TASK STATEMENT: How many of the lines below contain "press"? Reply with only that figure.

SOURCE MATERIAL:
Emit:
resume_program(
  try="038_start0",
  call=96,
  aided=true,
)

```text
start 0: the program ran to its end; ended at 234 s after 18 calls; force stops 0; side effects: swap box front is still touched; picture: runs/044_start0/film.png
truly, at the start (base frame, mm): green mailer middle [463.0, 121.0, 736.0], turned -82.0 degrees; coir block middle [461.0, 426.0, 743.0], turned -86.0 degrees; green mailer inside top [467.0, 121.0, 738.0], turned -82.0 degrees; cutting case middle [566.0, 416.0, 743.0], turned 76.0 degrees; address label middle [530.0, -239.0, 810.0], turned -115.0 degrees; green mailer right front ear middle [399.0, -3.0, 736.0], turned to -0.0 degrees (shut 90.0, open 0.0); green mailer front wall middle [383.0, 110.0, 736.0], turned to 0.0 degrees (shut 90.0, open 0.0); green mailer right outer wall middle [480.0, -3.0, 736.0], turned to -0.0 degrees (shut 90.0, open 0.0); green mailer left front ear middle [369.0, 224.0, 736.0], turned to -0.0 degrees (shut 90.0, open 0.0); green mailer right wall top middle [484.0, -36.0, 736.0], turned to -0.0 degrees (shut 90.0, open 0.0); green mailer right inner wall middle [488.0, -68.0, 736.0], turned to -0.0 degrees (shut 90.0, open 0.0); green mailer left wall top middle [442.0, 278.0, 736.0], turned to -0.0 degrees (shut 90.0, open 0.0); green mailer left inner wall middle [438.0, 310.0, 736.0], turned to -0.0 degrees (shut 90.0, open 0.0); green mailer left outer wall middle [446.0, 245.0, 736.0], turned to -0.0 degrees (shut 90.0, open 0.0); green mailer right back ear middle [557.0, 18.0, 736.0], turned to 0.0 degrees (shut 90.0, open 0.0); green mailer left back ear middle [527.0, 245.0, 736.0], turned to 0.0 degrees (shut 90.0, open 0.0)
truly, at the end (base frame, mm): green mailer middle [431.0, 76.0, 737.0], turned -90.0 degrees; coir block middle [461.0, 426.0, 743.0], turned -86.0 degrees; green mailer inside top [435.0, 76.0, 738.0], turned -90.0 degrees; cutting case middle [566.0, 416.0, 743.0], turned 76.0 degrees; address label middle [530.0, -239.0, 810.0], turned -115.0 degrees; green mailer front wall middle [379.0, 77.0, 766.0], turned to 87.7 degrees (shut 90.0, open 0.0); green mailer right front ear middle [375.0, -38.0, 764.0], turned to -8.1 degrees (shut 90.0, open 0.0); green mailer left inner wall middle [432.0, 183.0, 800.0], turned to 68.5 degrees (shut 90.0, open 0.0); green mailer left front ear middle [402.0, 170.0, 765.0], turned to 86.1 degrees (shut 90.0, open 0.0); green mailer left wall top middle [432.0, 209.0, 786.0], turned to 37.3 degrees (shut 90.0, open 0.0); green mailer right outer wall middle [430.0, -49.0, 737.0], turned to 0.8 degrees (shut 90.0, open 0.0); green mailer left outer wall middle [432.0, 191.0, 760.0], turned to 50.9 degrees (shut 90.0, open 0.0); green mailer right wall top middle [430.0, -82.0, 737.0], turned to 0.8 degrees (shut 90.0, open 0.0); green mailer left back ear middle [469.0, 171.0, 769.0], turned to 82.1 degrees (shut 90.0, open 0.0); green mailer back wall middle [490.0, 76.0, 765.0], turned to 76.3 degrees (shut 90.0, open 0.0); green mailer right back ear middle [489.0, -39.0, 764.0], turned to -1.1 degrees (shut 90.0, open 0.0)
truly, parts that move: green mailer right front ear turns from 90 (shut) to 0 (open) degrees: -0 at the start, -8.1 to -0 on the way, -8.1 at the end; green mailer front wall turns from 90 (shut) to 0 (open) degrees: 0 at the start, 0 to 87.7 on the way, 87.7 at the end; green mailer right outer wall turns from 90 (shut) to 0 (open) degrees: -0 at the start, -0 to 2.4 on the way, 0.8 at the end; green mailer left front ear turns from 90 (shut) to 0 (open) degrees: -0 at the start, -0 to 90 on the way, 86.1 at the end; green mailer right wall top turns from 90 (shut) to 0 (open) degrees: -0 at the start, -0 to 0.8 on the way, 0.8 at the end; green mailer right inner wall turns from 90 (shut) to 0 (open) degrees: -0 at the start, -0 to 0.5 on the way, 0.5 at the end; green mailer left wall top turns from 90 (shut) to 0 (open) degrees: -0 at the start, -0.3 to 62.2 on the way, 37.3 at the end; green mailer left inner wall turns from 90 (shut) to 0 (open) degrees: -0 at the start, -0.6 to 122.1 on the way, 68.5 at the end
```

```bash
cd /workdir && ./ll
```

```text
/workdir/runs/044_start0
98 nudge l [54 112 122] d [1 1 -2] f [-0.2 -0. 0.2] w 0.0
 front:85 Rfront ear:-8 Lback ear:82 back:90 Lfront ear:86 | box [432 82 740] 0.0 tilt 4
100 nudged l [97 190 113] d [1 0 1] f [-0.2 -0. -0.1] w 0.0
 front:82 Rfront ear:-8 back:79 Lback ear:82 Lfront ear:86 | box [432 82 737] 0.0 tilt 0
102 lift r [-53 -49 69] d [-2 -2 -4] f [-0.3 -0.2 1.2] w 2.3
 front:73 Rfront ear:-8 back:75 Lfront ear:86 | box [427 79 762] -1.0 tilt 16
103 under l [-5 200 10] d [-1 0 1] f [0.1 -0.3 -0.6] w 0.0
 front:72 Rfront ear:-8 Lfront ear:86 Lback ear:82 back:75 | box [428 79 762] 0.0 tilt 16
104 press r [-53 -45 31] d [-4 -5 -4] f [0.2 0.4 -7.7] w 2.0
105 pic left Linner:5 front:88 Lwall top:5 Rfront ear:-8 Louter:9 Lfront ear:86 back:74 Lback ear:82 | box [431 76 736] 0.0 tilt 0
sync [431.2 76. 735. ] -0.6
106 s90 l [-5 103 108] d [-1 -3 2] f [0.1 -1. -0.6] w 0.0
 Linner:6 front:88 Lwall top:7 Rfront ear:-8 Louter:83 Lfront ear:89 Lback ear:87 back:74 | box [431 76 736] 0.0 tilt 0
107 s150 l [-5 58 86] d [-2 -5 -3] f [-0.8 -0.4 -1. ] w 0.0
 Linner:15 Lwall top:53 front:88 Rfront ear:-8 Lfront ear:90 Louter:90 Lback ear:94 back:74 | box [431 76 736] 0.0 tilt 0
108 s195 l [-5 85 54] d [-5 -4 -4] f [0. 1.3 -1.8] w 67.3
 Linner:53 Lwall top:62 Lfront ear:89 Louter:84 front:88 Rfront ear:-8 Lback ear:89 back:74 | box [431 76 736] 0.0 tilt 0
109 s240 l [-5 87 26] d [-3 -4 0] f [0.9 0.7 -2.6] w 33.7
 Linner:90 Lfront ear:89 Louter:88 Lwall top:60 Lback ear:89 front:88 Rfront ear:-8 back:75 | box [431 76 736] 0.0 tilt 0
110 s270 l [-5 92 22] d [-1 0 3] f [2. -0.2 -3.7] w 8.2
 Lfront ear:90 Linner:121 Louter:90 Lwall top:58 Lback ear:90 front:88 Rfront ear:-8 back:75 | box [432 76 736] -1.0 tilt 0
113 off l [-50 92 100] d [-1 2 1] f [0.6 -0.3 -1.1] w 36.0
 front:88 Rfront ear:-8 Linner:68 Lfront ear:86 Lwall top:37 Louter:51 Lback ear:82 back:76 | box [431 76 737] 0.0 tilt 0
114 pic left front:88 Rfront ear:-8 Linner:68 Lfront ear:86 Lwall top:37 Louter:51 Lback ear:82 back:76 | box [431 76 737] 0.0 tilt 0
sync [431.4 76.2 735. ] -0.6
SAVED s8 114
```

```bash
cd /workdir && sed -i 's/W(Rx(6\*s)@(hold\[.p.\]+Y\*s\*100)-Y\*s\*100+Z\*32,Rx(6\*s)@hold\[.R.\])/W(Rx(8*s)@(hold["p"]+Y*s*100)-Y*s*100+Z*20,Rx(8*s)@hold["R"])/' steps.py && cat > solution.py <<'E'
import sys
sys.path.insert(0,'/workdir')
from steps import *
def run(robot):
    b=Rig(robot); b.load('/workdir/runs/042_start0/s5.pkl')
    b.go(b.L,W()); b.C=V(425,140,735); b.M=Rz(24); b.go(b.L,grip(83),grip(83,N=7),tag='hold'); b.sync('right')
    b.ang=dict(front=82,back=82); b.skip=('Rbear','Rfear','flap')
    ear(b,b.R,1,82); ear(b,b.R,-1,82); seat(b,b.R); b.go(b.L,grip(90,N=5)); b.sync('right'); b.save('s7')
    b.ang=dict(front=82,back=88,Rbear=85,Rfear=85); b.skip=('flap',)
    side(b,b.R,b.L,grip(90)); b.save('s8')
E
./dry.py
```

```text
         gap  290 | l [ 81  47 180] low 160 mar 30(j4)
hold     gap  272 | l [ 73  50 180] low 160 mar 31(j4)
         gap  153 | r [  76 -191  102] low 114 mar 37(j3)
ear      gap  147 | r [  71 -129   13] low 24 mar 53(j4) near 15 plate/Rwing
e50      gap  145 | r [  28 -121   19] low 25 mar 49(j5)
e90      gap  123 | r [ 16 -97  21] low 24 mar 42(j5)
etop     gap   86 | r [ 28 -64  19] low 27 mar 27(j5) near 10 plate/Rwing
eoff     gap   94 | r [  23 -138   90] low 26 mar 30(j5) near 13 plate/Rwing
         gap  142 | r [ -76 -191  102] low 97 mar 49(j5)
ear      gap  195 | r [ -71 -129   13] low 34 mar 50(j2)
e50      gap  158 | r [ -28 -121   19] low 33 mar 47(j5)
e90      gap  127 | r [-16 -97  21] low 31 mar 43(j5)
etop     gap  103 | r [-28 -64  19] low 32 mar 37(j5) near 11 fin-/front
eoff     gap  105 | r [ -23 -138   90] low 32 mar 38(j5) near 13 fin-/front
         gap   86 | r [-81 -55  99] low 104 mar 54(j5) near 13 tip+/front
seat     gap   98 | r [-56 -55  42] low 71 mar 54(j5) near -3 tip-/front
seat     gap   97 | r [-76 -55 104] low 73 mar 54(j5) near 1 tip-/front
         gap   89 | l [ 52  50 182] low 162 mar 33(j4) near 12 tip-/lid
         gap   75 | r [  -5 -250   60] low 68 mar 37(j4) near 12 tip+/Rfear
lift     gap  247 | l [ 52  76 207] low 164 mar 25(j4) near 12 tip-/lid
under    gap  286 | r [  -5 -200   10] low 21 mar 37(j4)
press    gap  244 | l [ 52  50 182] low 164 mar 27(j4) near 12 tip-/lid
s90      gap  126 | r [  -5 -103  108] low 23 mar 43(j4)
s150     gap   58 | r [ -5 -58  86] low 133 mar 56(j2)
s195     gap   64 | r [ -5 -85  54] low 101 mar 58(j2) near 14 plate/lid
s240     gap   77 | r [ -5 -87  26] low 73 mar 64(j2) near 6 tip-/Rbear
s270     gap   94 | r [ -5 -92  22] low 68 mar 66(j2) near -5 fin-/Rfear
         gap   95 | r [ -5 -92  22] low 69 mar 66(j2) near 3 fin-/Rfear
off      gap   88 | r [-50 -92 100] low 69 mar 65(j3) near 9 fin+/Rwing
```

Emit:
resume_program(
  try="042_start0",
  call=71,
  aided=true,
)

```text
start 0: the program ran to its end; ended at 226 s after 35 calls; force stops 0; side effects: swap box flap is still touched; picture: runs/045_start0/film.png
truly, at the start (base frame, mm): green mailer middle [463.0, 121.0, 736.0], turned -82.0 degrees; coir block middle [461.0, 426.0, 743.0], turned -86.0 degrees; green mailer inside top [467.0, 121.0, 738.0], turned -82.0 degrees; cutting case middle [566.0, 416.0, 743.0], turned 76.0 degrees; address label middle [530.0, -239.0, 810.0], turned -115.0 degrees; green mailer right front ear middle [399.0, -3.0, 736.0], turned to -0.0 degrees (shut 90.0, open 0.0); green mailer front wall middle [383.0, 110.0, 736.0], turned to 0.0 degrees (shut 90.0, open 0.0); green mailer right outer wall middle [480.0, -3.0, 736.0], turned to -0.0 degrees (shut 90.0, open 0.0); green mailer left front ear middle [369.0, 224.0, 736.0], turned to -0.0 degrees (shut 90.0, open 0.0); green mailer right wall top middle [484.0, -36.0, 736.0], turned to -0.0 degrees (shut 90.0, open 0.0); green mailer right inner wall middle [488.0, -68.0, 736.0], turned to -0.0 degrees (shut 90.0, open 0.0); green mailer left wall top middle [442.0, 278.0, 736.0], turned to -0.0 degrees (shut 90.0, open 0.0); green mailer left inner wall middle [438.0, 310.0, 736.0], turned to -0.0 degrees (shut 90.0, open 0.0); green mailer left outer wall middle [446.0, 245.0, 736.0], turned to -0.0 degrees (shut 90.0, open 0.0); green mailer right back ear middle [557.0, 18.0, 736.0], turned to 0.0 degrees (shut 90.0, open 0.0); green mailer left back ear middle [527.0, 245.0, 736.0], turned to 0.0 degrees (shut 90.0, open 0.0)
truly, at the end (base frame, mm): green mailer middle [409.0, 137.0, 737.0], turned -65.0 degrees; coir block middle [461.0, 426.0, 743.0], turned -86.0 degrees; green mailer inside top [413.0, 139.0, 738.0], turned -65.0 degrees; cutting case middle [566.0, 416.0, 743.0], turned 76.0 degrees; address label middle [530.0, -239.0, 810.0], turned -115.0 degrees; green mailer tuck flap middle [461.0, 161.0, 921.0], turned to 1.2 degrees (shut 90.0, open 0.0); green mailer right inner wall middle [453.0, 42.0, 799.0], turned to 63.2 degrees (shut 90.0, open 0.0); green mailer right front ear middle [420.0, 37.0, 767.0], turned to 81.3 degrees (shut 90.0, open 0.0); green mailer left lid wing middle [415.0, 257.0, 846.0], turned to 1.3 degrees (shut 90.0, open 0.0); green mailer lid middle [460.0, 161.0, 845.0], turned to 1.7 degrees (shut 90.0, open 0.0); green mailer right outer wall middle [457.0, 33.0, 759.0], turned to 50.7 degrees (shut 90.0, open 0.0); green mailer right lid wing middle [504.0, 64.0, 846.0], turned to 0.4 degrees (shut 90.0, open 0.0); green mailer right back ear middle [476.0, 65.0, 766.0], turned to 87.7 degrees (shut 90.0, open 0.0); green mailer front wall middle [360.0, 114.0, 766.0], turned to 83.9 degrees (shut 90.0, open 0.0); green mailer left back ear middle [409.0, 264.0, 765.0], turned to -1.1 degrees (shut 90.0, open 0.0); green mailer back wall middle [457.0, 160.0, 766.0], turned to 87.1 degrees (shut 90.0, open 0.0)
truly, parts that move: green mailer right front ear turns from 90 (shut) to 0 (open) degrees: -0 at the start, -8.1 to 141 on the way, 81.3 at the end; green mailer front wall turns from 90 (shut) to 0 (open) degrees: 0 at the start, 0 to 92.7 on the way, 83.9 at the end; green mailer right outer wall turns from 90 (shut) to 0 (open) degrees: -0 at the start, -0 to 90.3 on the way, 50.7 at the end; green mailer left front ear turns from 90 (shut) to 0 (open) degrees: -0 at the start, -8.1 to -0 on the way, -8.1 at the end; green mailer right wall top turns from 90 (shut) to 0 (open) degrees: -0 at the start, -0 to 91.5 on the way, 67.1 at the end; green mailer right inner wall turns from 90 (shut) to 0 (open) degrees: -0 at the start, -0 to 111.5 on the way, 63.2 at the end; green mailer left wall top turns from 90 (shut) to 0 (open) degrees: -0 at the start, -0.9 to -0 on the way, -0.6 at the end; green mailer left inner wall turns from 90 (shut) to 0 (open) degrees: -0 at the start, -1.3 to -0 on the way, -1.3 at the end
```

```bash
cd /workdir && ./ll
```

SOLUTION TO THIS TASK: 2